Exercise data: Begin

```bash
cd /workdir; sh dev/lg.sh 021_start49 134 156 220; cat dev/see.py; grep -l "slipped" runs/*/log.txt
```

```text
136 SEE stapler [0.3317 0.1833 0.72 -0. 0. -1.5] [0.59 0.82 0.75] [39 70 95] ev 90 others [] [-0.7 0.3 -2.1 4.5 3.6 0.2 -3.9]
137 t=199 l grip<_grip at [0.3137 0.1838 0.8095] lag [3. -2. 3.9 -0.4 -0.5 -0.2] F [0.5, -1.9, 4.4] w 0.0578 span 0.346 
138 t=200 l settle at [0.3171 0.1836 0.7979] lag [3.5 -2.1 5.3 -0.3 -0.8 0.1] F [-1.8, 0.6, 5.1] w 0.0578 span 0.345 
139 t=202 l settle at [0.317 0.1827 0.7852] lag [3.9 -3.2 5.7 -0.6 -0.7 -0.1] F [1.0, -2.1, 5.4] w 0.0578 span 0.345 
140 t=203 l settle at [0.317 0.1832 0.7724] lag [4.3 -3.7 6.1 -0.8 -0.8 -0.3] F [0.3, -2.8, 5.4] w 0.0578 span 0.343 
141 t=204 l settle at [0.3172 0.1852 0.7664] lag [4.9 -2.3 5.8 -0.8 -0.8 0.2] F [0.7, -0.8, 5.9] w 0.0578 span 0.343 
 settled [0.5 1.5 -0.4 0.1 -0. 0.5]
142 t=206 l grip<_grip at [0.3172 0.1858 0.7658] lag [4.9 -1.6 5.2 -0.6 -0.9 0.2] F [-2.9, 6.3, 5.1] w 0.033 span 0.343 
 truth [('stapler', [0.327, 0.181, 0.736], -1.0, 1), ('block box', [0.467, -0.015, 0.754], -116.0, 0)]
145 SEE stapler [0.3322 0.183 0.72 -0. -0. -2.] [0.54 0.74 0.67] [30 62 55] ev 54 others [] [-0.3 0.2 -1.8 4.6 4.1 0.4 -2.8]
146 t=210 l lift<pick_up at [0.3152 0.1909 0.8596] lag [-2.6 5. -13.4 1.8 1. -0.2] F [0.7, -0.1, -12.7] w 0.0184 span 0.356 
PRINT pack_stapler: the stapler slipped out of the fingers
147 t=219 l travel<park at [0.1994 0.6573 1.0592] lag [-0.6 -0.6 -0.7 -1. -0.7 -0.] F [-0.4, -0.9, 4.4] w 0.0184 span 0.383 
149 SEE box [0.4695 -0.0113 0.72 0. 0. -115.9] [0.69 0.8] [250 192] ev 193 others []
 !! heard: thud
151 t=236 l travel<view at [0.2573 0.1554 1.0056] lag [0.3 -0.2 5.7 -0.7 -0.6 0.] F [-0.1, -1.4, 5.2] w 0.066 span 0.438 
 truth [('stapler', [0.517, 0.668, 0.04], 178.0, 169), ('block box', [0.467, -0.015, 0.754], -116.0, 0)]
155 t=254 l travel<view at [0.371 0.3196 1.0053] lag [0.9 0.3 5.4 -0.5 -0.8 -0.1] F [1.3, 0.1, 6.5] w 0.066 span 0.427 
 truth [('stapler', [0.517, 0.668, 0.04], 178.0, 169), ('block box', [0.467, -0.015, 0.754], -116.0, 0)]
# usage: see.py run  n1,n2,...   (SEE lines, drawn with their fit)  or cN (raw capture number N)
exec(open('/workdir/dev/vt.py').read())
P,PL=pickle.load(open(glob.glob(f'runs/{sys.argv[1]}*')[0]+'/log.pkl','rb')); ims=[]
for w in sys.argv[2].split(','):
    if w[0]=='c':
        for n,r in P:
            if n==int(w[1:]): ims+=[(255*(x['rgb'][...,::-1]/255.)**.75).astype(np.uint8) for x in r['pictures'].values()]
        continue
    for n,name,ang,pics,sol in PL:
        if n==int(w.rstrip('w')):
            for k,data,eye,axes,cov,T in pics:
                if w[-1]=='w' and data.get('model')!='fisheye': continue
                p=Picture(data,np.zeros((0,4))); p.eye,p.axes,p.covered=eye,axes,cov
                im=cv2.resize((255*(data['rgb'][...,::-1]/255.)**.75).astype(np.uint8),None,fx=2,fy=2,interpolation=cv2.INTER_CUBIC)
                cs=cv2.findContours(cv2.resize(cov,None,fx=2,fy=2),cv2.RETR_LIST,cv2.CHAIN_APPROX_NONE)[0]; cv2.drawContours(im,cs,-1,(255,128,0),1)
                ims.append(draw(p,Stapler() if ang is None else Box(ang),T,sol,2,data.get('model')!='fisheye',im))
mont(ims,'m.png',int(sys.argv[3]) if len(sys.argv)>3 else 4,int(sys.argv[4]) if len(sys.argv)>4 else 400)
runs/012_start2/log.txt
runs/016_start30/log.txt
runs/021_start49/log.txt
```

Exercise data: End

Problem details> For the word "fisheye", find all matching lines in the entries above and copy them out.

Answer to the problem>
                if w[-1]=='w' and data.get('model')!='fisheye': continue
                ims.append(draw(p,Stapler() if ang is None else Box(ang),T,sol,2,data.get('model')!='fisheye',im))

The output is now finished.